Text/Graphics Separation Using Agent-Based Pyramid Operations

Team Members: Chew Lim Tan, Bo Yuan, Poh Oon Ng, Weihua Huang, Qiang Wang, Zheng Zhang
A document image analysis system has been developed using multiple agents working on a pyramid structure to separate text from graphics in the image. Text strings appear as different groupings of connected components at different resolutions of the image. As such, the pyramid structure, which is a multi-resolution image representation, will provide a natural means of identifying and grouping of character strings in the document. The pyramid structure is also amenable to parallel processing, whereby multiple agents in the system can individually and concurrently look for groups of connected components at appropriate levels. An agent may in turn spawn new agents when connected components become disjointed at finer resolut ion levels. The agent-based pyramid operations do not require expensive feature analysis among different connected components to detect text strings as found in other existing works.

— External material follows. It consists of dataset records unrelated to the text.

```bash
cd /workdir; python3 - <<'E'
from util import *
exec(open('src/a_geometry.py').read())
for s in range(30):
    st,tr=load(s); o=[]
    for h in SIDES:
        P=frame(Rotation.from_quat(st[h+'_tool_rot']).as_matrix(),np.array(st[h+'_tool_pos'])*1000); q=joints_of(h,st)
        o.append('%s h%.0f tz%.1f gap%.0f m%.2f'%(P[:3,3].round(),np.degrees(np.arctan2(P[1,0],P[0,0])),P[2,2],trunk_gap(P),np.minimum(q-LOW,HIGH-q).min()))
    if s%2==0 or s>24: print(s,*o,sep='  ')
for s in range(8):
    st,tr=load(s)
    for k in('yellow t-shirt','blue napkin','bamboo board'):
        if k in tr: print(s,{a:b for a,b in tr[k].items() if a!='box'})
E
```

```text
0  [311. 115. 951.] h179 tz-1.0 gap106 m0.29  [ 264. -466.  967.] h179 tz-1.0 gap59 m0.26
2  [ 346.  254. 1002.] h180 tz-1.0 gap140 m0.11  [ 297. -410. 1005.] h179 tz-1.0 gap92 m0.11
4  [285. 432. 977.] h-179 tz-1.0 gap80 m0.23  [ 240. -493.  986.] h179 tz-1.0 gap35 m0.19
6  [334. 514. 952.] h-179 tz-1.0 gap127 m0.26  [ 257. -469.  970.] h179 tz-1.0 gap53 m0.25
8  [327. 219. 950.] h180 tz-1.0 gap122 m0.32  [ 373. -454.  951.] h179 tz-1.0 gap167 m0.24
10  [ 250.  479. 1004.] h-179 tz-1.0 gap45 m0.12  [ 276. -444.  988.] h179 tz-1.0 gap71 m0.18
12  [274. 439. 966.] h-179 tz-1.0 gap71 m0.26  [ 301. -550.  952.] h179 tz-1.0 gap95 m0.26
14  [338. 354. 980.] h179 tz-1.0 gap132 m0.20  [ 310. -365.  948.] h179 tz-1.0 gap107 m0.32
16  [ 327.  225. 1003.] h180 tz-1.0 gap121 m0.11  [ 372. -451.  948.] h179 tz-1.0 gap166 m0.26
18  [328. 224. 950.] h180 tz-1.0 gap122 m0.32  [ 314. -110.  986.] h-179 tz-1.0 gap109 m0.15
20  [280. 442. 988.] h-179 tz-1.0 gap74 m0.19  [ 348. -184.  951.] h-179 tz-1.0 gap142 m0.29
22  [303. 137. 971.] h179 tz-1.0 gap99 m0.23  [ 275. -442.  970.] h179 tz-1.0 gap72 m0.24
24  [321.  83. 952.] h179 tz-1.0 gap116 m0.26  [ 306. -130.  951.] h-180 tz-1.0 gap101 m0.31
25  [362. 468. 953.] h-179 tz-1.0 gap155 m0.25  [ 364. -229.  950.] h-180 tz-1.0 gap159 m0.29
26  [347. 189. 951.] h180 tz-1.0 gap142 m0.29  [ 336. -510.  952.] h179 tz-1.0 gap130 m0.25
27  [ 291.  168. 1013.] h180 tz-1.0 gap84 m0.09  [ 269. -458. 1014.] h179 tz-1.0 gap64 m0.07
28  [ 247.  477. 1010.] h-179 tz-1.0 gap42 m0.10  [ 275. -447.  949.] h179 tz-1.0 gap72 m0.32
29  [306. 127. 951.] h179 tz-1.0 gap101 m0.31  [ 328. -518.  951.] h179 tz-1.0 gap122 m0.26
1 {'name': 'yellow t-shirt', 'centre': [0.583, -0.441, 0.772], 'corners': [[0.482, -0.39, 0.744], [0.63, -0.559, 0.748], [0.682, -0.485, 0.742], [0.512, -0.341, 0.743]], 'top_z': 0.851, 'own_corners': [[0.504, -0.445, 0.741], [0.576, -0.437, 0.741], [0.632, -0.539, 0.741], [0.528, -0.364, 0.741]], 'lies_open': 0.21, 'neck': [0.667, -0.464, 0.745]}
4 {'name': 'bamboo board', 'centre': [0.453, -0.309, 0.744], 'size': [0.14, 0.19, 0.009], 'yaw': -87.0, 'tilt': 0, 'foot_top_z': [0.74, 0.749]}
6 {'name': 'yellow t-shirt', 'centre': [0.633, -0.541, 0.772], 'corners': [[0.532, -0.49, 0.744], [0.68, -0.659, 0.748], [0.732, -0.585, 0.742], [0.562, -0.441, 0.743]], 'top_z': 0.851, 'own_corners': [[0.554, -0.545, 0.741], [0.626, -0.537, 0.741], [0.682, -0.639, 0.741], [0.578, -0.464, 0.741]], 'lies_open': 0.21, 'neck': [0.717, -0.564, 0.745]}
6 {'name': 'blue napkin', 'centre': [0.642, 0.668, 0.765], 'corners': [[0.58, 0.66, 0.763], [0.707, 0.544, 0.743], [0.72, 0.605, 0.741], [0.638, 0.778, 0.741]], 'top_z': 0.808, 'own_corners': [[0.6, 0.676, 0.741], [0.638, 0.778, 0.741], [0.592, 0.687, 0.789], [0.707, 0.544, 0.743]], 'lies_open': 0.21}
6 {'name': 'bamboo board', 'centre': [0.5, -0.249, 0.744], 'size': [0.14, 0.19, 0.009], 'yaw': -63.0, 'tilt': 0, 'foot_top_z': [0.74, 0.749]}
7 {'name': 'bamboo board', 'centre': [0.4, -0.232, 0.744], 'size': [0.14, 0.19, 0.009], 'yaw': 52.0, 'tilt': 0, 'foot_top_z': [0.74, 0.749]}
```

Document Page Layout Analysis using Edge Information

Team Members: Chew Lim Tan, Qing Yuan
A method is proposed to use edge information to extract textual blocks from gray scale document images. It aims at detecting textual regions in noise infected newspaper images and separate them from graphical regions. the algorithm traces the feature points in different entities and then groups those edge points of textual regions. By line approximation and layout categorization, it can successfully retrieve directional placed text blocks. Finally feature based connected component merging is introduced to gather homogenious textual regions together within the scope of its bounding rectangles. We can obtain correct page decomposition with efficient computation and reduced memory size by handling line segments instead of small pixels. The proposed method has been tested on a large group of newspaper images with multiple page layouts.